Storage Controller: LSI SAS3442E-R PCIe

I got a pretty good deal one one of these hunting ebay.  It has an internal and external port.  To use 4 internal SATA disks, you’ll need a sff-8484 to 4 sata sff-8448 cable.

Video: PCI Radeon 7000 card (Important since the LSI card takes up the 1 – 16x PCIe slot)

NIC: Intel Pro/1000 PT Desktop Adapter

When you manage to put together a supported config, ESXi is a very simple install.  If you don’t have supported hardware, it fails and tells you pretty quickly.  I ran both ESX 3.0 and ESXI 4.0 on the above hardware.

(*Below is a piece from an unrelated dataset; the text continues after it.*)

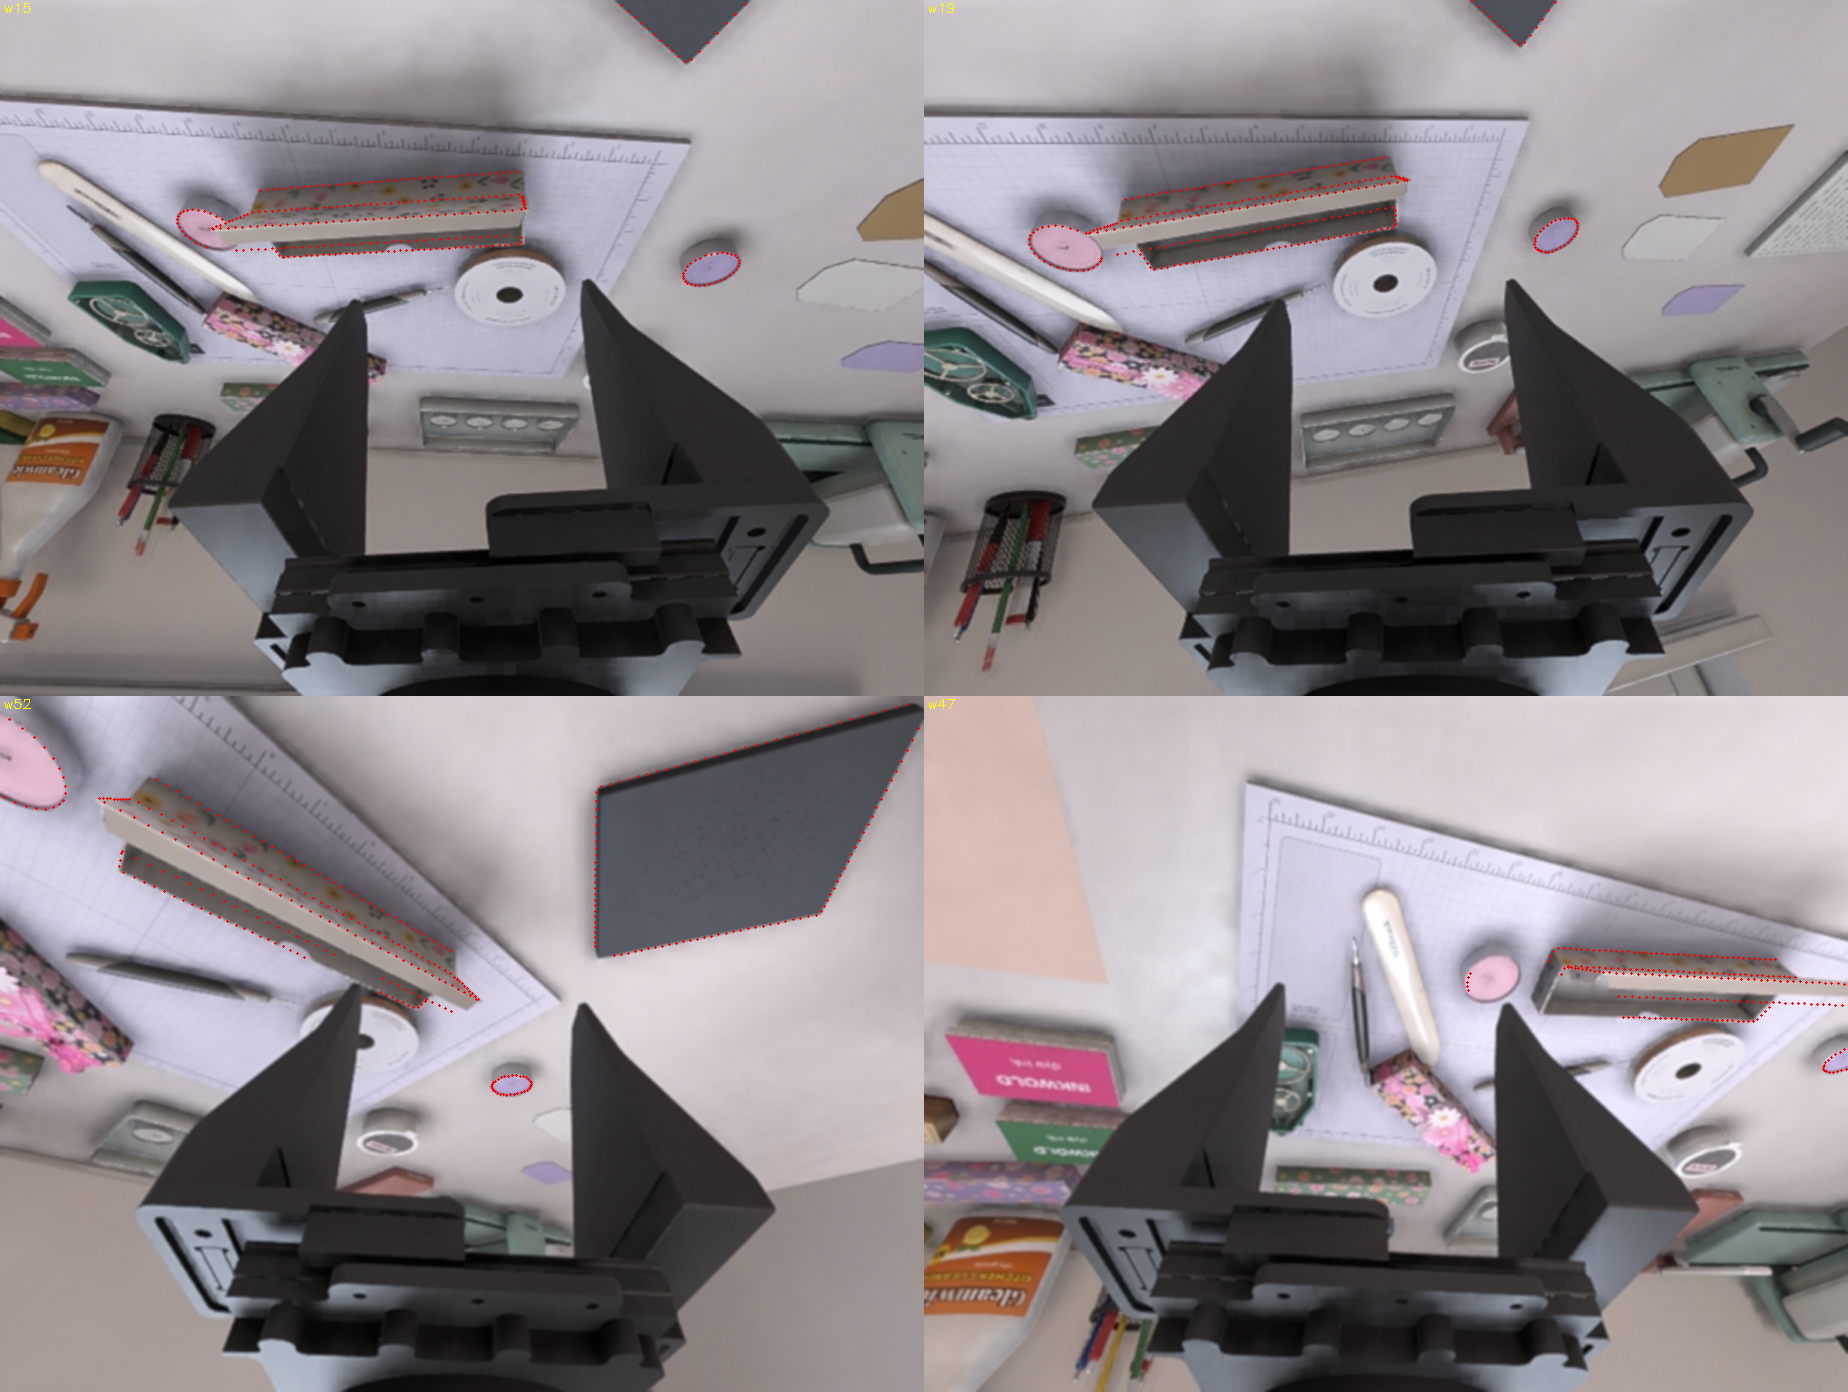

Once I got it up and running, it’s been a good system.  I recently caught the ZFS bug though and I needed a new system to allow me to continue running ESXi and another system to start using OpenSolaris.

After scouring craigslist, I found a Supermicro AS-1021M-T2+B system used.  It has a H8DME-2 motherboard.  I was a little concearned about whether or not I was going to have to jump through hoops to get this to work.  I searched a lot about the NVidia MCP55 chipset.  It seemed like I would have to do some work and maybe buy either a new NIC or storage card.  Turns out ESXi 4.0 installs without a hitch.  Both GigE nics are supported as well as the onboard SATA controller.  I even did an informal IOMeter test and I got better iops on this than on my other machine with SAS card.

Now I’m repurposing the Gigabyte machine to be my OpenSolaris machine.  As I’ve come to expect, that’s not going as smoothly as I hoped.  But that’s another post.